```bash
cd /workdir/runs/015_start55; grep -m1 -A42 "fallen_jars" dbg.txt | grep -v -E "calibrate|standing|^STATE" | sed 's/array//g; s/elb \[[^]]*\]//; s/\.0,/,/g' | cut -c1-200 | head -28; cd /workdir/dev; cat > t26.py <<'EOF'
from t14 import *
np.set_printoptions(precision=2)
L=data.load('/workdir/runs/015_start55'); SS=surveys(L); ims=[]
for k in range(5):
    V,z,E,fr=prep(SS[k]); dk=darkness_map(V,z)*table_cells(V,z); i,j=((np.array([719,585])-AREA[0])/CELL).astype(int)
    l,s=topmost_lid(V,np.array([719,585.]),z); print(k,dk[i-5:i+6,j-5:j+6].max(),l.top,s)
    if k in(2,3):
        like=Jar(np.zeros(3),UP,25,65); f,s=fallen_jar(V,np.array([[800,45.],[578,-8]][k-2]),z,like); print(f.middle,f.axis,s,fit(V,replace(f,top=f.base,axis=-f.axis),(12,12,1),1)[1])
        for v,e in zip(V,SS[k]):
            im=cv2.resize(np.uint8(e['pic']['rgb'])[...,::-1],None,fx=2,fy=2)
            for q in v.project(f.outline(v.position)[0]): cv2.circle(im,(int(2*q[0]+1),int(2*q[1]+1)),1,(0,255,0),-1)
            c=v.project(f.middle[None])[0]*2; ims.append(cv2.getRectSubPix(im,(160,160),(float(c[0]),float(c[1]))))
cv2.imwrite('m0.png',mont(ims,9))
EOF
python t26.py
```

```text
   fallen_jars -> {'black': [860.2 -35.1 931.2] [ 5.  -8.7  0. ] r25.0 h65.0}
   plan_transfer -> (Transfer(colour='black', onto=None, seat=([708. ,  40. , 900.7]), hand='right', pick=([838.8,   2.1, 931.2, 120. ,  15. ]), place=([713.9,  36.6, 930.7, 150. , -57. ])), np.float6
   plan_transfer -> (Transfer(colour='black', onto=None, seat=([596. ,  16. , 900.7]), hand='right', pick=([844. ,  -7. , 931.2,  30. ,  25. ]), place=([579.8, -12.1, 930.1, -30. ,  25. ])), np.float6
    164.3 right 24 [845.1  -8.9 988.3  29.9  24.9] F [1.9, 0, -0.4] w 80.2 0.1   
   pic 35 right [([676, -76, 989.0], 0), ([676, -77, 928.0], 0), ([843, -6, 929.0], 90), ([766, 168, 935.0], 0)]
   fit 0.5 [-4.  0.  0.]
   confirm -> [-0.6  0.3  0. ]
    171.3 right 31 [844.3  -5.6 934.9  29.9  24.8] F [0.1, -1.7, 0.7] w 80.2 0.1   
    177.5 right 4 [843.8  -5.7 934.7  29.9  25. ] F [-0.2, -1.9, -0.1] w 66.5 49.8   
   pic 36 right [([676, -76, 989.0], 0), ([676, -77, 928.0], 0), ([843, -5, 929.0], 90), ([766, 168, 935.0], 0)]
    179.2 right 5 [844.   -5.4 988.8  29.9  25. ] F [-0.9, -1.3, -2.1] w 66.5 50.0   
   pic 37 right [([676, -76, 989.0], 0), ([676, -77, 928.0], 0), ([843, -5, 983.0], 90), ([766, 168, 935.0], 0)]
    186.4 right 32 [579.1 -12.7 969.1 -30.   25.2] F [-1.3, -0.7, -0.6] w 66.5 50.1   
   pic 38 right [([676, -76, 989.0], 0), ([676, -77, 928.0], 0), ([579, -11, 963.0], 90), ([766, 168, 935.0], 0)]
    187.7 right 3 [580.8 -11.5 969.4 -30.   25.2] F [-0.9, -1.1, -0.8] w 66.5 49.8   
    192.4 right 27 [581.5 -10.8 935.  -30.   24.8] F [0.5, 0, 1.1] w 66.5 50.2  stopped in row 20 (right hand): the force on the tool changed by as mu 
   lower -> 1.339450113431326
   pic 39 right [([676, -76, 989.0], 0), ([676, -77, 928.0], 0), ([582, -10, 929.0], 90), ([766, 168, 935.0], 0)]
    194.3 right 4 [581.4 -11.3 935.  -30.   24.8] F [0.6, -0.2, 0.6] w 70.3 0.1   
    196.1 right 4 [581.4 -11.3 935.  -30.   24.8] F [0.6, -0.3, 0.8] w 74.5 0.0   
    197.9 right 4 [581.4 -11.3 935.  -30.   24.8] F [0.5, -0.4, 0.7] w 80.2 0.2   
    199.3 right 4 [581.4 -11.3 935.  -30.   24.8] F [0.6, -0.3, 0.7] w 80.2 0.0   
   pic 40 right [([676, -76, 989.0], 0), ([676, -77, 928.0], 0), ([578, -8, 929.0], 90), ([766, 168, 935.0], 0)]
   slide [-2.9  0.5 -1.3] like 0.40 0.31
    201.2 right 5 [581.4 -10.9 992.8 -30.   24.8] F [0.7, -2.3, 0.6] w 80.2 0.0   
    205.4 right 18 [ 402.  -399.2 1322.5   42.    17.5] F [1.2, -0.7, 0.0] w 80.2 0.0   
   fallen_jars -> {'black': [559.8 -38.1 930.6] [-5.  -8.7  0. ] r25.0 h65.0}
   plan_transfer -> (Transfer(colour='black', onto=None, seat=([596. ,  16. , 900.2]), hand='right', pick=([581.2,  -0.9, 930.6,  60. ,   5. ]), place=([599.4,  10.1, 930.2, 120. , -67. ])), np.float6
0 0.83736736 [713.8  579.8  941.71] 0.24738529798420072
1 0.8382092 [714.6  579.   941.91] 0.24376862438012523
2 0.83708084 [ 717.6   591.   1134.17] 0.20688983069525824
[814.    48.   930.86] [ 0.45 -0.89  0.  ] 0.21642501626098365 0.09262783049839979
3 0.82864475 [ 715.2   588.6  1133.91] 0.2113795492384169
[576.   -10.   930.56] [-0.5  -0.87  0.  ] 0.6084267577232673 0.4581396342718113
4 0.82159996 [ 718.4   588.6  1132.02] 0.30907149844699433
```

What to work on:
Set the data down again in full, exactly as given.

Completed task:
```bash
cd /workdir/runs/015_start55; grep -m1 -A42 "fallen_jars" dbg.txt | grep -v -E "calibrate|standing|^STATE" | sed 's/array//g; s/elb \[[^]]*\]//; s/\.0,/,/g' | cut -c1-200 | head -28; cd /workdir/dev; cat > t26.py <<'EOF'
from t14 import *
np.set_printoptions(precision=2)
L=data.load('/workdir/runs/015_start55'); SS=surveys(L); ims=[]
for k in range(5):
    V,z,E,fr=prep(SS[k]); dk=darkness_map(V,z)*table_cells(V,z); i,j=((np.array([719,585])-AREA[0])/CELL).astype(int)
    l,s=topmost_lid(V,np.array([719,585.]),z); print(k,dk[i-5:i+6,j-5:j+6].max(),l.top,s)
    if k in(2,3):
        like=Jar(np.zeros(3),UP,25,65); f,s=fallen_jar(V,np.array([[800,45.],[578,-8]][k-2]),z,like); print(f.middle,f.axis,s,fit(V,replace(f,top=f.base,axis=-f.axis),(12,12,1),1)[1])
        for v,e in zip(V,SS[k]):
            im=cv2.resize(np.uint8(e['pic']['rgb'])[...,::-1],None,fx=2,fy=2)
            for q in v.project(f.outline(v.position)[0]): cv2.circle(im,(int(2*q[0]+1),int(2*q[1]+1)),1,(0,255,0),-1)
            c=v.project(f.middle[None])[0]*2; ims.append(cv2.getRectSubPix(im,(160,160),(float(c[0]),float(c[1]))))
cv2.imwrite('m0.png',mont(ims,9))
EOF
python t26.py
```

```text
   fallen_jars -> {'black': [860.2 -35.1 931.2] [ 5.  -8.7  0. ] r25.0 h65.0}
   plan_transfer -> (Transfer(colour='black', onto=None, seat=([708. ,  40. , 900.7]), hand='right', pick=([838.8,   2.1, 931.2, 120. ,  15. ]), place=([713.9,  36.6, 930.7, 150. , -57. ])), np.float6
   plan_transfer -> (Transfer(colour='black', onto=None, seat=([596. ,  16. , 900.7]), hand='right', pick=([844. ,  -7. , 931.2,  30. ,  25. ]), place=([579.8, -12.1, 930.1, -30. ,  25. ])), np.float6
    164.3 right 24 [845.1  -8.9 988.3  29.9  24.9] F [1.9, 0, -0.4] w 80.2 0.1   
   pic 35 right [([676, -76, 989.0], 0), ([676, -77, 928.0], 0), ([843, -6, 929.0], 90), ([766, 168, 935.0], 0)]
   fit 0.5 [-4.  0.  0.]
   confirm -> [-0.6  0.3  0. ]
    171.3 right 31 [844.3  -5.6 934.9  29.9  24.8] F [0.1, -1.7, 0.7] w 80.2 0.1   
    177.5 right 4 [843.8  -5.7 934.7  29.9  25. ] F [-0.2, -1.9, -0.1] w 66.5 49.8   
   pic 36 right [([676, -76, 989.0], 0), ([676, -77, 928.0], 0), ([843, -5, 929.0], 90), ([766, 168, 935.0], 0)]
    179.2 right 5 [844.   -5.4 988.8  29.9  25. ] F [-0.9, -1.3, -2.1] w 66.5 50.0   
   pic 37 right [([676, -76, 989.0], 0), ([676, -77, 928.0], 0), ([843, -5, 983.0], 90), ([766, 168, 935.0], 0)]
    186.4 right 32 [579.1 -12.7 969.1 -30.   25.2] F [-1.3, -0.7, -0.6] w 66.5 50.1   
   pic 38 right [([676, -76, 989.0], 0), ([676, -77, 928.0], 0), ([579, -11, 963.0], 90), ([766, 168, 935.0], 0)]
    187.7 right 3 [580.8 -11.5 969.4 -30.   25.2] F [-0.9, -1.1, -0.8] w 66.5 49.8   
    192.4 right 27 [581.5 -10.8 935.  -30.   24.8] F [0.5, 0, 1.1] w 66.5 50.2  stopped in row 20 (right hand): the force on the tool changed by as mu 
   lower -> 1.339450113431326
   pic 39 right [([676, -76, 989.0], 0), ([676, -77, 928.0], 0), ([582, -10, 929.0], 90), ([766, 168, 935.0], 0)]
    194.3 right 4 [581.4 -11.3 935.  -30.   24.8] F [0.6, -0.2, 0.6] w 70.3 0.1   
    196.1 right 4 [581.4 -11.3 935.  -30.   24.8] F [0.6, -0.3, 0.8] w 74.5 0.0   
    197.9 right 4 [581.4 -11.3 935.  -30.   24.8] F [0.5, -0.4, 0.7] w 80.2 0.2   
    199.3 right 4 [581.4 -11.3 935.  -30.   24.8] F [0.6, -0.3, 0.7] w 80.2 0.0   
   pic 40 right [([676, -76, 989.0], 0), ([676, -77, 928.0], 0), ([578, -8, 929.0], 90), ([766, 168, 935.0], 0)]
   slide [-2.9  0.5 -1.3] like 0.40 0.31
    201.2 right 5 [581.4 -10.9 992.8 -30.   24.8] F [0.7, -2.3, 0.6] w 80.2 0.0   
    205.4 right 18 [ 402.  -399.2 1322.5   42.    17.5] F [1.2, -0.7, 0.0] w 80.2 0.0   
   fallen_jars -> {'black': [559.8 -38.1 930.6] [-5.  -8.7  0. ] r25.0 h65.0}
   plan_transfer -> (Transfer(colour='black', onto=None, seat=([596. ,  16. , 900.2]), hand='right', pick=([581.2,  -0.9, 930.6,  60. ,   5. ]), place=([599.4,  10.1, 930.2, 120. , -67. ])), np.float6
0 0.83736736 [713.8  579.8  941.71] 0.24738529798420072
1 0.8382092 [714.6  579.   941.91] 0.24376862438012523
2 0.83708084 [ 717.6   591.   1134.17] 0.20688983069525824
[814.    48.   930.86] [ 0.45 -0.89  0.  ] 0.21642501626098365 0.09262783049839979
3 0.82864475 [ 715.2   588.6  1133.91] 0.2113795492384169
[576.   -10.   930.56] [-0.5  -0.87  0.  ] 0.6084267577232673 0.4581396342718113
4 0.82159996 [ 718.4   588.6  1132.02] 0.30907149844699433
```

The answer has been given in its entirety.